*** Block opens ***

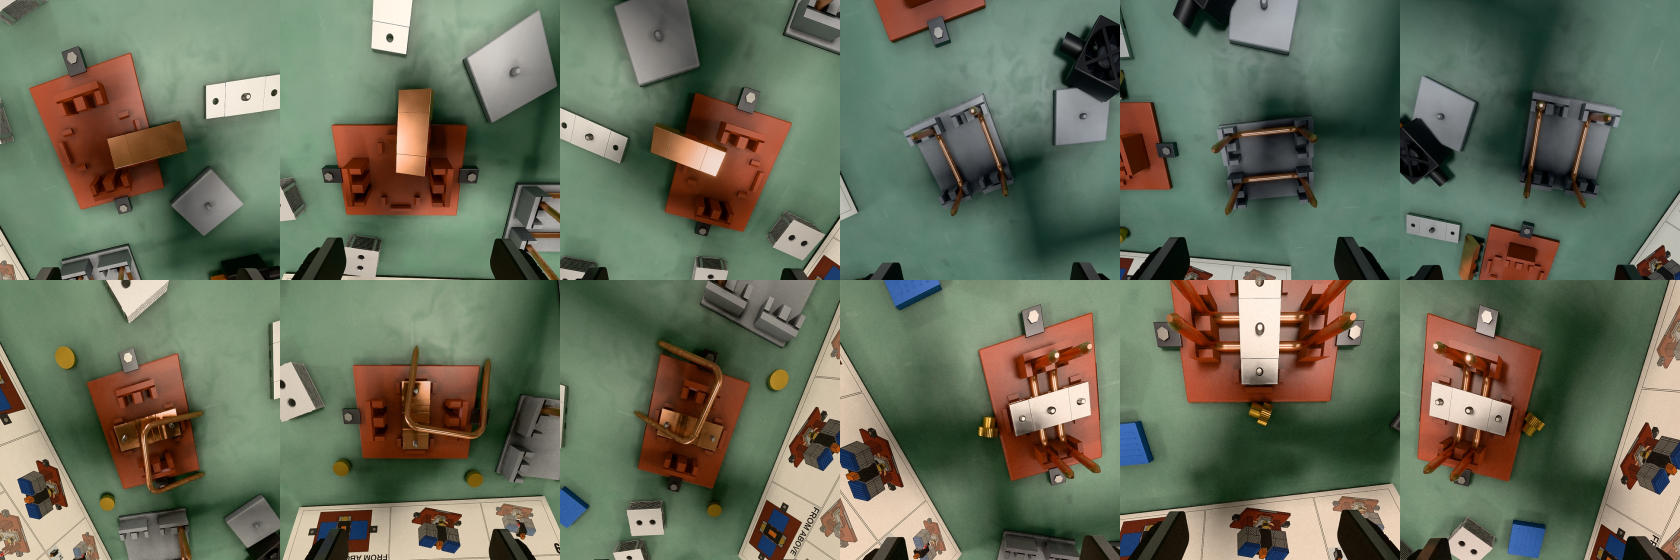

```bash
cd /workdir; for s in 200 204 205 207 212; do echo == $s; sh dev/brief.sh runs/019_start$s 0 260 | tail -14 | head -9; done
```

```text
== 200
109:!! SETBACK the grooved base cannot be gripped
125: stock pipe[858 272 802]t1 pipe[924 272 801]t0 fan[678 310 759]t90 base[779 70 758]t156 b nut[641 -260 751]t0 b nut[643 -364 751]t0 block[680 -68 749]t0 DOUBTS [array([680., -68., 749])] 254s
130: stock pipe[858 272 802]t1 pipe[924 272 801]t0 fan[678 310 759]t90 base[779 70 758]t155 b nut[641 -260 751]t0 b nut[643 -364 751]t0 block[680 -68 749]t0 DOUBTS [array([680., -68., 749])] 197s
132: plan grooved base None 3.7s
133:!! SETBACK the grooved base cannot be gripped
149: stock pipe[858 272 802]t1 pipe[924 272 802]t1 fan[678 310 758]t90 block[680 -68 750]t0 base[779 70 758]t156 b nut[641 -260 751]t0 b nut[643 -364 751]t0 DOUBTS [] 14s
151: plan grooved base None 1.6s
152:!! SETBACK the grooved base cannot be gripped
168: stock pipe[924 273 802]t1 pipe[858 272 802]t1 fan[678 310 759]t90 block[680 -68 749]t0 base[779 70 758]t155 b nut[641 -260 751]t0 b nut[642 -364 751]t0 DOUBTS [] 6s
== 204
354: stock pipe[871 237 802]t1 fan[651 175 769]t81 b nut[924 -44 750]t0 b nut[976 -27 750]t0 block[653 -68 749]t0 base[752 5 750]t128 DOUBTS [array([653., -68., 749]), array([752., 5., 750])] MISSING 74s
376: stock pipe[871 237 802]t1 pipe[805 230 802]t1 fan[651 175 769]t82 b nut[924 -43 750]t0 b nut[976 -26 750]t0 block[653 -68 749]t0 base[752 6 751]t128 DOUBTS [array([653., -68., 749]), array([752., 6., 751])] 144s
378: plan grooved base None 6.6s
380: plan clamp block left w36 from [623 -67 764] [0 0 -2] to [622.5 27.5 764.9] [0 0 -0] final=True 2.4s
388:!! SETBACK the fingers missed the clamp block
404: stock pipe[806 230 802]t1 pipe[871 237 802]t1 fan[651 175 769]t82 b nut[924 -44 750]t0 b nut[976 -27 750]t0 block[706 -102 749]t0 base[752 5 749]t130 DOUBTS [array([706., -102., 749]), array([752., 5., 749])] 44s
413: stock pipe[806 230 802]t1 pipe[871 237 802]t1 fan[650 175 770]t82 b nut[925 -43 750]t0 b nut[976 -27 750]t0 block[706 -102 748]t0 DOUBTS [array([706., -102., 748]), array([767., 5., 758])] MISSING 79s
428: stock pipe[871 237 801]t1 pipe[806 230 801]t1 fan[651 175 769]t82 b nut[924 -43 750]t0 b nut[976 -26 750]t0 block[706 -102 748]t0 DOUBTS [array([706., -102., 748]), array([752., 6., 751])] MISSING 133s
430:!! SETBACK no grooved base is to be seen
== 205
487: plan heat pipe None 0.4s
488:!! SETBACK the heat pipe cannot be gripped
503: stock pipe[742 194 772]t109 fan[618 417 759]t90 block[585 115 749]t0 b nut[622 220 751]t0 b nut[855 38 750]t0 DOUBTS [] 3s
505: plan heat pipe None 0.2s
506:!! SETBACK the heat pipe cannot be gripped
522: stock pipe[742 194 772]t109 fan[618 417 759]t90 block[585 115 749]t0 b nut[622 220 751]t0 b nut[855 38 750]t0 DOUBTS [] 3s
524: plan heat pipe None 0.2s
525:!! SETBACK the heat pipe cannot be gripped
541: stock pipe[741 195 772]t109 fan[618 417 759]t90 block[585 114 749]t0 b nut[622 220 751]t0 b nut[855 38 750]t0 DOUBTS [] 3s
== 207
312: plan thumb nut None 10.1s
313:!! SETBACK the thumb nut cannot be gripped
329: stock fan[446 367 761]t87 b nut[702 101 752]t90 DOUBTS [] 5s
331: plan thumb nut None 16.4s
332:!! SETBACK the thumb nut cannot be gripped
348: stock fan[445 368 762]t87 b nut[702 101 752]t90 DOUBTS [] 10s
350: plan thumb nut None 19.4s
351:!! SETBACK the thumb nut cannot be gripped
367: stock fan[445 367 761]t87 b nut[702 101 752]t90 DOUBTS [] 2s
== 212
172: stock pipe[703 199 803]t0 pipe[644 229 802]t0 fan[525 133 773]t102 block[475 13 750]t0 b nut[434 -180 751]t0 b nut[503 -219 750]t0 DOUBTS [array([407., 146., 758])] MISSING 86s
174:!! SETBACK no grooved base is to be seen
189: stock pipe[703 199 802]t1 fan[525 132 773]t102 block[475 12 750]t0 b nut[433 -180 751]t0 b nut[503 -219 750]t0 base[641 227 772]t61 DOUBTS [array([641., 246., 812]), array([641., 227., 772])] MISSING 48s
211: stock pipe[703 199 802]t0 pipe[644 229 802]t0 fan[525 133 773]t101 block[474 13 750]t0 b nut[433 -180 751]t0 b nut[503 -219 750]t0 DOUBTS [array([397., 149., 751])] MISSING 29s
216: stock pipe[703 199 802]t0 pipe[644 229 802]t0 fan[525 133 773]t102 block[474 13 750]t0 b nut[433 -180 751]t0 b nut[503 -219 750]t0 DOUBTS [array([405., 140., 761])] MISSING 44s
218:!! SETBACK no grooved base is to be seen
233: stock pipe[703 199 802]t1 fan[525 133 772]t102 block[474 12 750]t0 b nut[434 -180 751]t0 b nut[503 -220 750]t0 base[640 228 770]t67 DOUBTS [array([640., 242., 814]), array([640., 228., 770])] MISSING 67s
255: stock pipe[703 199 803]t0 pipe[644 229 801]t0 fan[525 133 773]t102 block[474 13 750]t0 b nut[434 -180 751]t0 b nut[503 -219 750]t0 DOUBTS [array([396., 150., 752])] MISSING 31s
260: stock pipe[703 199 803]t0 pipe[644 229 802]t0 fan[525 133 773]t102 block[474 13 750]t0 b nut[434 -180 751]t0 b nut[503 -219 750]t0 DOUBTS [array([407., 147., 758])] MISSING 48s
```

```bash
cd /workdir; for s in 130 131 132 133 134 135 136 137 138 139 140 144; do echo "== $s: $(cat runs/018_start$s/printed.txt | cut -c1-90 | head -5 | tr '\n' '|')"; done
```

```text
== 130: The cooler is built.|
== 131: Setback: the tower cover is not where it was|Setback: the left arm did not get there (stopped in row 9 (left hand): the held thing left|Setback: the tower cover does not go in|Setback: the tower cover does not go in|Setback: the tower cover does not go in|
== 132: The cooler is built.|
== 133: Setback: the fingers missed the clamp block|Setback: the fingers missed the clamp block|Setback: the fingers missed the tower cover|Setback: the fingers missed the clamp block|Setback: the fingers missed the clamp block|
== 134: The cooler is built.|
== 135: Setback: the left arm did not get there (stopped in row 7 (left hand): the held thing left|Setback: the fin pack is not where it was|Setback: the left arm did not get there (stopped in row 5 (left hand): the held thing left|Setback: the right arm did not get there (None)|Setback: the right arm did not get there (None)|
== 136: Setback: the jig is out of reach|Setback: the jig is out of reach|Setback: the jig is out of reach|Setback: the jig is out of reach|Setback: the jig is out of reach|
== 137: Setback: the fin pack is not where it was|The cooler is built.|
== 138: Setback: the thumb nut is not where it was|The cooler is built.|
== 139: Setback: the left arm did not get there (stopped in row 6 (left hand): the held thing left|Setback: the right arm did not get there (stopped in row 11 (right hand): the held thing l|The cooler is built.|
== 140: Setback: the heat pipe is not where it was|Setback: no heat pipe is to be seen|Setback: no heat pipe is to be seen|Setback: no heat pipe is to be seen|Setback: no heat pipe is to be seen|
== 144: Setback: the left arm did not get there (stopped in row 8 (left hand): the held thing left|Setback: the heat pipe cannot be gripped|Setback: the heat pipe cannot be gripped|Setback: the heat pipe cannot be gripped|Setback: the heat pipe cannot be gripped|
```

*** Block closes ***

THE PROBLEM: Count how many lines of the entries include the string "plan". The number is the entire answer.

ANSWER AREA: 10